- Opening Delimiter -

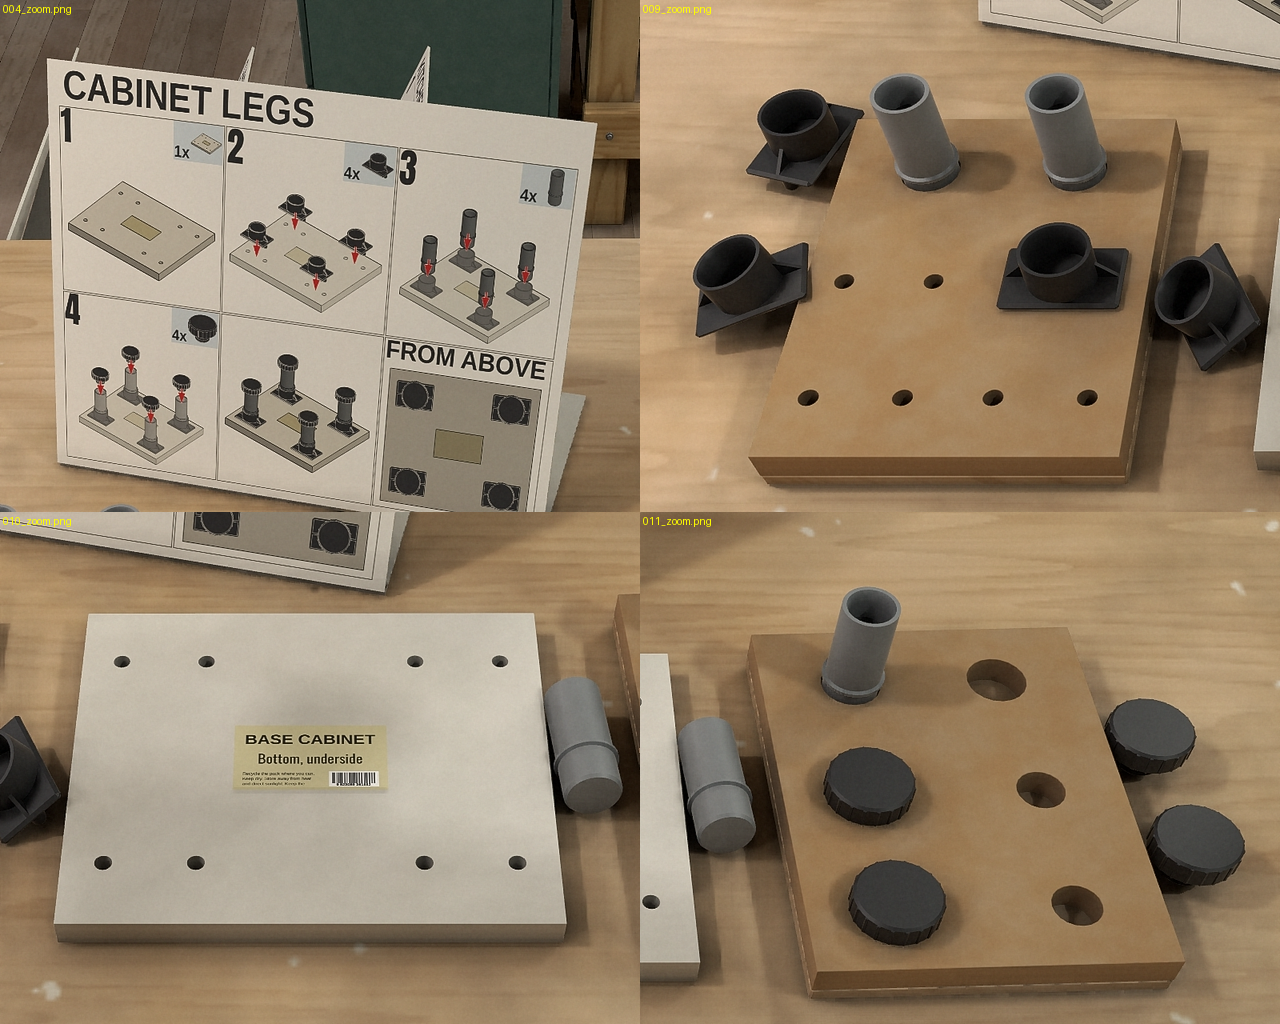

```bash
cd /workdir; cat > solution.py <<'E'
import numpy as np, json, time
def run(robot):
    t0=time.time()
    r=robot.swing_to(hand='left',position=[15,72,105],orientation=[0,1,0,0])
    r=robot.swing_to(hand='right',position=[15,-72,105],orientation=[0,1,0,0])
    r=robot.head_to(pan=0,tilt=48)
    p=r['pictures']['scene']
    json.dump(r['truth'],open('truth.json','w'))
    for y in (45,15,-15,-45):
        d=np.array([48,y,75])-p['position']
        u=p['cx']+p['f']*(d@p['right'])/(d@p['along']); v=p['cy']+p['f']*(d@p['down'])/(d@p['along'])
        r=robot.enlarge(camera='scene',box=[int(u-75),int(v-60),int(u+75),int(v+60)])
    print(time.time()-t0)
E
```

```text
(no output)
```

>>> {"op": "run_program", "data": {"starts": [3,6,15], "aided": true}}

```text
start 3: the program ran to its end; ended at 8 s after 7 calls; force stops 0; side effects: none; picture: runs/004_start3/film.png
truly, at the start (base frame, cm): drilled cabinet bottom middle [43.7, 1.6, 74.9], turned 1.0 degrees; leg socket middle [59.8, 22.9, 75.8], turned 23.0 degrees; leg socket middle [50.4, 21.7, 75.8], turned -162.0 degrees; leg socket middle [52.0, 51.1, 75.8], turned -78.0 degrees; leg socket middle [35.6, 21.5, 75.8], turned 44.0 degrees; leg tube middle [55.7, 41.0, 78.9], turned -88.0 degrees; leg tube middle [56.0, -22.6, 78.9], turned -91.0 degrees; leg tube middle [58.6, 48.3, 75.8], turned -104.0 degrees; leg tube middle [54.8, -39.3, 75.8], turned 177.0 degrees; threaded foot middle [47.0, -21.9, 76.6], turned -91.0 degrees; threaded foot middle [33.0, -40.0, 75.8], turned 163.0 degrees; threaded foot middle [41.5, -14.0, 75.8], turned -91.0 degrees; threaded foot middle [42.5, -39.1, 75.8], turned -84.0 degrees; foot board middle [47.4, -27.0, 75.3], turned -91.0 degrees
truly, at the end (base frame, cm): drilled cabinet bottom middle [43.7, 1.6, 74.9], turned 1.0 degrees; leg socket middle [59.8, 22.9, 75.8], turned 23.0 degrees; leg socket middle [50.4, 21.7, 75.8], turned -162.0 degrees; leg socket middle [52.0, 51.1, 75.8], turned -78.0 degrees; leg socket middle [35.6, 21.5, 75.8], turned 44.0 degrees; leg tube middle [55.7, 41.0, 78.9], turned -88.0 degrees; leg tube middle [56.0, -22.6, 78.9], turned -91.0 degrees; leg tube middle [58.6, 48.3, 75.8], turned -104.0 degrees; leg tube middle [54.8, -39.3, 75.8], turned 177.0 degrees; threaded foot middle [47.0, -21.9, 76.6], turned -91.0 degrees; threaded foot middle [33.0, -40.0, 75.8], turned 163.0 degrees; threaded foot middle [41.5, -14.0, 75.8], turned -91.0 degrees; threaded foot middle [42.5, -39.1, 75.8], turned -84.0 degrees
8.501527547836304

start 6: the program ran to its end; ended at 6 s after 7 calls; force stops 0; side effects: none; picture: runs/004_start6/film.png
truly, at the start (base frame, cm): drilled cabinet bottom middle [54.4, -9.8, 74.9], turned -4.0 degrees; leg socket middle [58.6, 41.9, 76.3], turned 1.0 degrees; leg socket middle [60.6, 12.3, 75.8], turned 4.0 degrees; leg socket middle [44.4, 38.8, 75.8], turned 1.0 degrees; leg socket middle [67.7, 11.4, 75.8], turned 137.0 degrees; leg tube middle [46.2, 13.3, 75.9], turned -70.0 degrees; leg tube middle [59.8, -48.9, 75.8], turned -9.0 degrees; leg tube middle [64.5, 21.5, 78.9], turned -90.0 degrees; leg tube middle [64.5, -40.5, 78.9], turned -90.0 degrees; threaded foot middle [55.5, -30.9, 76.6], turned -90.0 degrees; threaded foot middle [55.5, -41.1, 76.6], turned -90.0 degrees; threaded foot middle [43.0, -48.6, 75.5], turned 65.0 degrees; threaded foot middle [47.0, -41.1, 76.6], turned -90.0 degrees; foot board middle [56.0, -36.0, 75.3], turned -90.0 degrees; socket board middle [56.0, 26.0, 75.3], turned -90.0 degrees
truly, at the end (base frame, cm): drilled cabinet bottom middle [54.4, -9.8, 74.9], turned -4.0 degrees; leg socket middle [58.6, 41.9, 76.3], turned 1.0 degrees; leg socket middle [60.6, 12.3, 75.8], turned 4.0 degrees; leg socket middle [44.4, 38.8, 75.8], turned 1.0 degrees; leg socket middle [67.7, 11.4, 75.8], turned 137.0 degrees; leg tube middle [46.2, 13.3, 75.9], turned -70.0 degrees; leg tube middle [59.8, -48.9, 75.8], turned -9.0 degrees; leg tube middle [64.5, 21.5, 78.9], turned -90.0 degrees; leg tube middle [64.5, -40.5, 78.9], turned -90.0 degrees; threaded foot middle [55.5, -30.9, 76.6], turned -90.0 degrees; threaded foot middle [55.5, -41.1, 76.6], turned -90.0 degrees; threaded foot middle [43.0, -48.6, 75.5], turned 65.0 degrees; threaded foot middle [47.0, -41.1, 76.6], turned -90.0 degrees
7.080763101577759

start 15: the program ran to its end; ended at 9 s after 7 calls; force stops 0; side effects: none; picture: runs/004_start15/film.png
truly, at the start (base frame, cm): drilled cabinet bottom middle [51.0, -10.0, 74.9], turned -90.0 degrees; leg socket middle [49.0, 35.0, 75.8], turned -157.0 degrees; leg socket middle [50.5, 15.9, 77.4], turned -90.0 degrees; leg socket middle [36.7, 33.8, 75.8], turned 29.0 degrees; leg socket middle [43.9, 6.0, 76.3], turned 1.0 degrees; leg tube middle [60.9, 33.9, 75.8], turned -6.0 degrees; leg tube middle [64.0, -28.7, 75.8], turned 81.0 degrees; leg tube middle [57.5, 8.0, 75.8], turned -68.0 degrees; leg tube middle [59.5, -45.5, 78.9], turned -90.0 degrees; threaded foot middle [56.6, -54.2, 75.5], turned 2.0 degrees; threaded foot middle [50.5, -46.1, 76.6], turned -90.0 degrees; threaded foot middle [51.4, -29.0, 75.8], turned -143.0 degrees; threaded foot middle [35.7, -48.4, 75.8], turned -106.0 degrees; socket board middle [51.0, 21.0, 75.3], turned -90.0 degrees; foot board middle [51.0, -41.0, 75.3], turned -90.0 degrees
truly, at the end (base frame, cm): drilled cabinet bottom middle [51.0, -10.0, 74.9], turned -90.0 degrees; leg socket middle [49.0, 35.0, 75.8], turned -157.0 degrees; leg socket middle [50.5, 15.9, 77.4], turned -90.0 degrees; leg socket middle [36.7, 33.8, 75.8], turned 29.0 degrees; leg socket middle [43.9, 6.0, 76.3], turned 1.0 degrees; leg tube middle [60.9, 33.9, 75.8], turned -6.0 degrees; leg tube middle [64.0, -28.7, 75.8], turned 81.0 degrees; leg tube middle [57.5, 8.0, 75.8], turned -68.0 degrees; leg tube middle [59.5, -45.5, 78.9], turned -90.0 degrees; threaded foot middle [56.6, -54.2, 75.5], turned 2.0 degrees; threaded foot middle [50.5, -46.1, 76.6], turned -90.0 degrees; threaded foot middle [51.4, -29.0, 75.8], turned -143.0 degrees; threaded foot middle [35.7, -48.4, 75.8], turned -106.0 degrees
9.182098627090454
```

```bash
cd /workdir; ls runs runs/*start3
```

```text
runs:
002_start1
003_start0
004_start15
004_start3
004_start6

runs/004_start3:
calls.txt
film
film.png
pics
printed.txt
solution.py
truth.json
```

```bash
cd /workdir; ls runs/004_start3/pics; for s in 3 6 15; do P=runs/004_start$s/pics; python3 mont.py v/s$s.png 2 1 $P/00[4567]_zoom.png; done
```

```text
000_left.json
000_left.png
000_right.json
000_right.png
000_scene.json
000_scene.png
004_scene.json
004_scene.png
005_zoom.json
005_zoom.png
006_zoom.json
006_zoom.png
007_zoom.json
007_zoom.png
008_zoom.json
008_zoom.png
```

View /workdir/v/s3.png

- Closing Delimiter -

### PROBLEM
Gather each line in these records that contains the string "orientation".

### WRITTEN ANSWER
    r=robot.swing_to(hand='left',position=[15,72,105],orientation=[0,1,0,0])
    r=robot.swing_to(hand='right',position=[15,-72,105],orientation=[0,1,0,0])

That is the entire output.